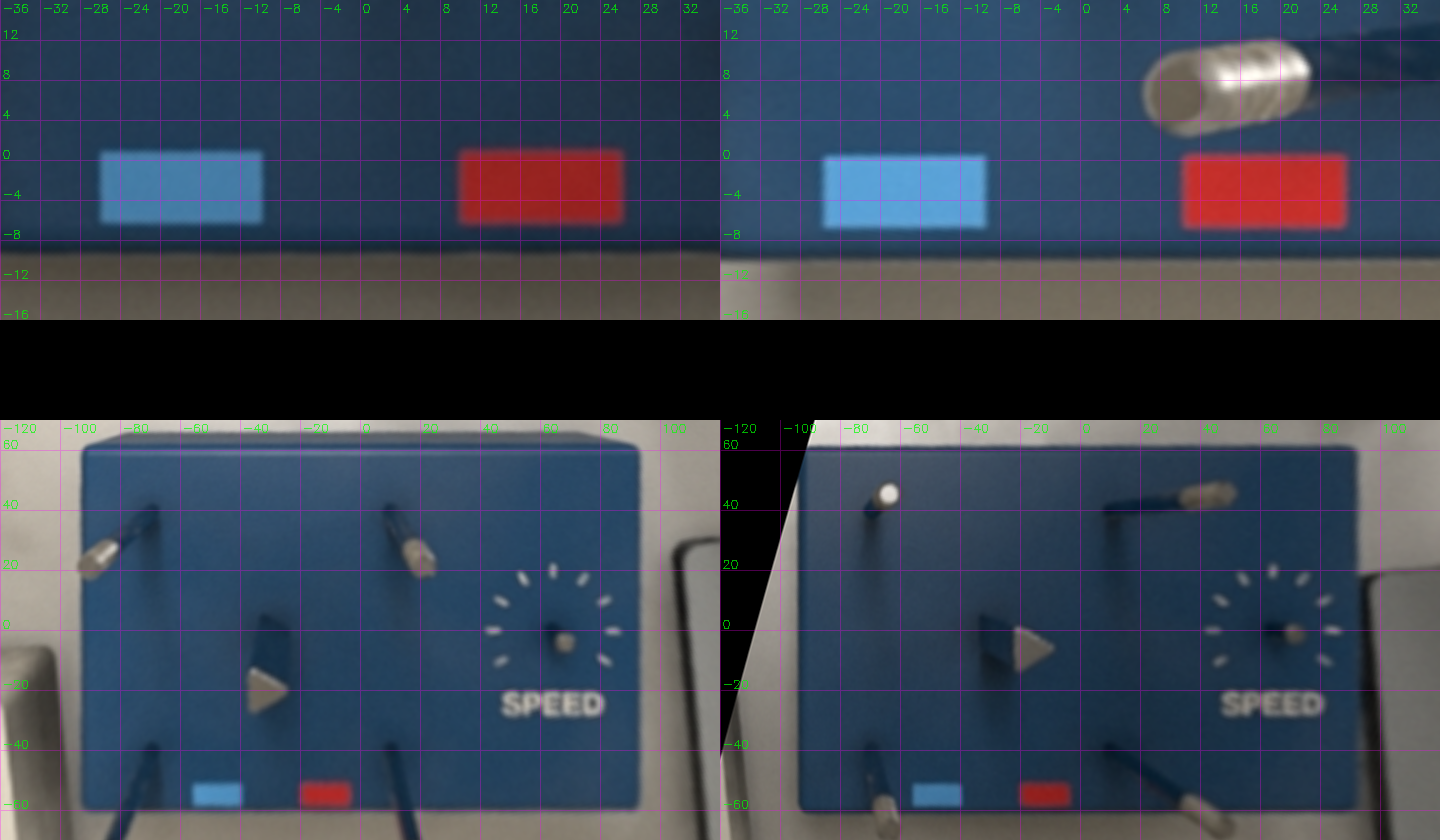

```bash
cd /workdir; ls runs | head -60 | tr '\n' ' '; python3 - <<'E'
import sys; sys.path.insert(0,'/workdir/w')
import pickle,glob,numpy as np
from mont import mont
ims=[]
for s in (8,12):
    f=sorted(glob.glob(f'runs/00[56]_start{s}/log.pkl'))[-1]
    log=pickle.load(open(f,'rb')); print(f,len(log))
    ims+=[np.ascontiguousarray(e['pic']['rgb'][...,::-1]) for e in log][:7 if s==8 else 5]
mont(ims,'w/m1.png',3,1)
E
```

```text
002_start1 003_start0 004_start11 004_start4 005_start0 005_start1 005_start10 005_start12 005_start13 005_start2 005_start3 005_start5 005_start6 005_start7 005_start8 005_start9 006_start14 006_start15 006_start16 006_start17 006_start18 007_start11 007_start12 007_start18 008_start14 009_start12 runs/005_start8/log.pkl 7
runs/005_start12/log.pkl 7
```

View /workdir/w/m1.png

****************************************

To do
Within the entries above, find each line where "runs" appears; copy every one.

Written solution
cd /workdir; ls runs | head -60 | tr '\n' ' '; python3 - <<'E'
    f=sorted(glob.glob(f'runs/00[56]_start{s}/log.pkl'))[-1]
002_start1 003_start0 004_start11 004_start4 005_start0 005_start1 005_start10 005_start12 005_start13 005_start2 005_start3 005_start5 005_start6 005_start7 005_start8 005_start9 006_start14 006_start15 006_start16 006_start17 006_start18 007_start11 007_start12 007_start18 008_start14 009_start12 runs/005_start8/log.pkl 7
runs/005_start12/log.pkl 7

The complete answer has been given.